Klare Unterschiede zeichnen sich auch beim Aktienhandel ab: Hier sind 66 Prozent der Männer davon überzeugt, eine bessere Intuition aufzuweisen. Nur 11 Prozent der Frauen schätzen ihr Bauchgefühl besser ein. Und noch weniger Männer (9 Prozent) denken, dass Frauen intuitiv die richtigen Entscheidungen an der Börse treffen. Aber spiegelt diese Einschätzung die Realität wider?

„Auf gar keinen Fall“, so die Meinung der Wissenschaftler. Männer wüssten zwar in der Regel mehr über das Aktiengeschäft, aber die Intuition sei nicht besser als bei Frauen. Am größten sei die Kluft jedoch zwischen Selbsteinschätzung und Realität in der sozialen Interaktion des Berufslebens. Fast die Hälfte der Männer (47 Prozent) geben an, sich im Umgang mit Geschäftspartnern auf die eigene Intuition zu verlassen. Bei Kolleginnen würden dies allerdings weniger tun.
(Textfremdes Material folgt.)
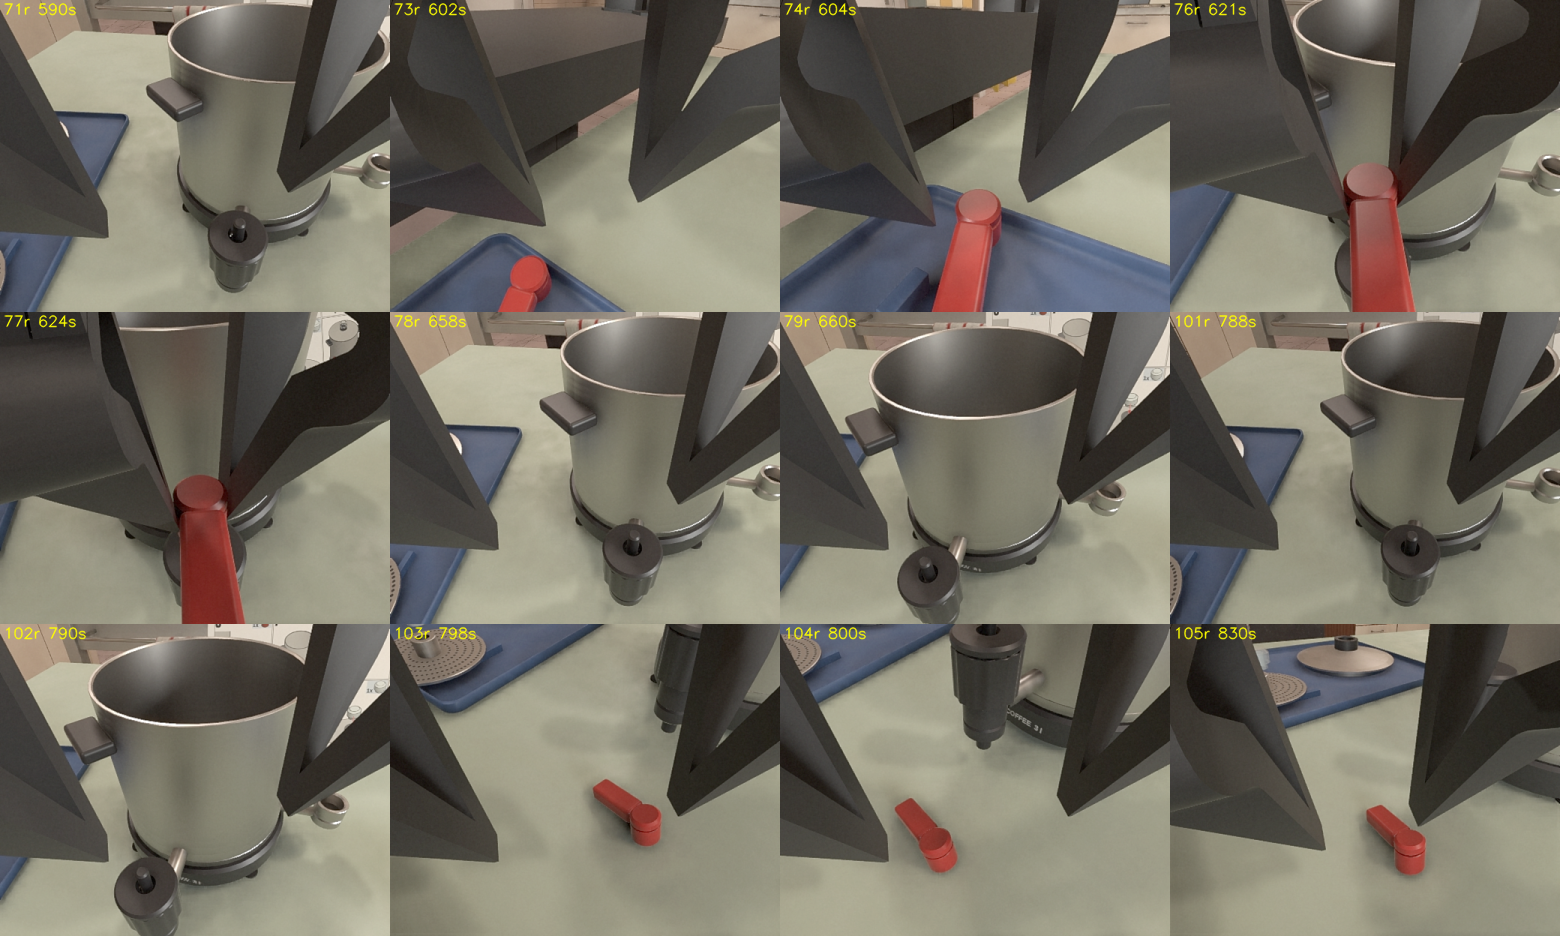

Hier sind es nur 18 Prozent, die Frauen im Geschäftsleben eine bessere Intuition zuschreiben.

„Die Studie weist darauf hin, dass wir von einem aufgeklärten Umgang mit Intuition noch weit entfernt sind“, meint Gigerenzer. So gut wie jeder Manager und Arzt treffe ständig Bauchentscheidungen, aber man habe Angst, dies zu offenbaren. „Intuition wird immer noch mit Willkür, einem sechsten Sinn, oder weiblicher Natur gleichgesetzt“, so der Bildungsforscher.